In our first opinion, we affirmed the judgment of the district court, relying in part on the affidavit of Harlan C. Schriner, Jr., M.D., a pediatrician who opined that Schrein's actions did not constitute or arise out of professional services and that Schrein's actions thus did not breach any applicable standard of care. Appellants filed timely motions for rehearing, arguing in part that this court erred in relying on Schriner's affidavit because the affidavit, although present in the record on appeal, had not been received into evidence by the district court. We granted appellants' motions for rehearing. We ordered that the issues on rehearing include all the issues originally briefed and offered the parties leave to file supplemental briefs addressing the following additional issues:


(1) Did the district court rule on appellants' objections to the affidavits of Schriner offered in each of these cases at the time the objections were made?


(2) If there were no rulings at the time of the objections, did appellants insist upon rulings prior to submission of the motions for summary judgment? If not, were the objections waived?


(3) Were the objections and/or the grounds upon which they were based addressed and resolved by the district court in its order of July 28, 2000, and if so, how were the issues resolved?
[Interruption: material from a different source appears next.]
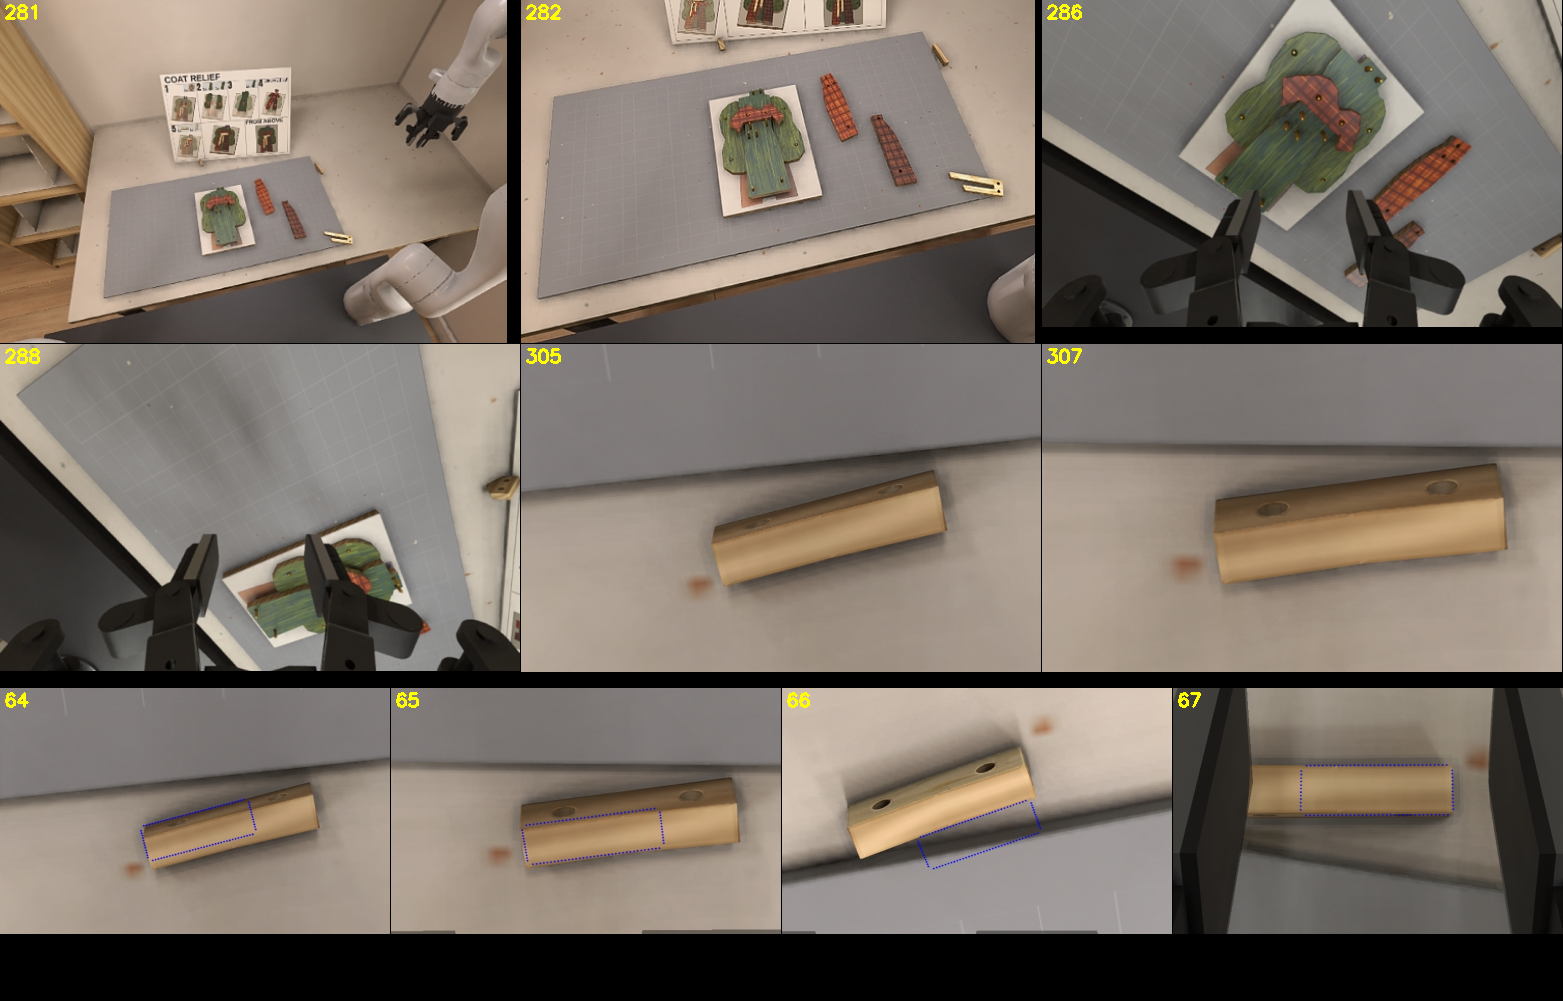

(4) Did the district court rule on appellants' alternative requests for a continuance pursuant to Neb. Rev. Stat. ยง 25-1335 (Reissue 1995) at the time the requests were made?


(5) If not, did appellants insist upon such rulings prior to submission of the motions for summary judgment? If not, were the requests for continuance waived?


STANDARD OF REVIEW


[1,2] Summary judgment is proper only when the pleadings, depositions, admissions, stipulations, and affidavits in the record disclose that there is no genuine issue as to any material fact or as to the ultimate inferences that may be drawn from those facts and that the moving party is entitled to judgment as a matter of law. Pinkard v. Confederation Life Ins. Co., ante p. 312, 647 N.W.2d 85 (2002). In reviewing a summary judgment, an appellate court views the evidence in a light most favorable to the party against whom the judgment is granted and gives such party the benefit of all reasonable inferences deducible from the evidence. Id.


The meaning of an insurance policy is a question of law, in connection with which an appellate court has an obligation to reach its own conclusions independent of the determination made by the lower court. See American Fam. Mut. Ins. Co. v. Hadley, ante p. 435, 648 N.W.2d 769 (2002).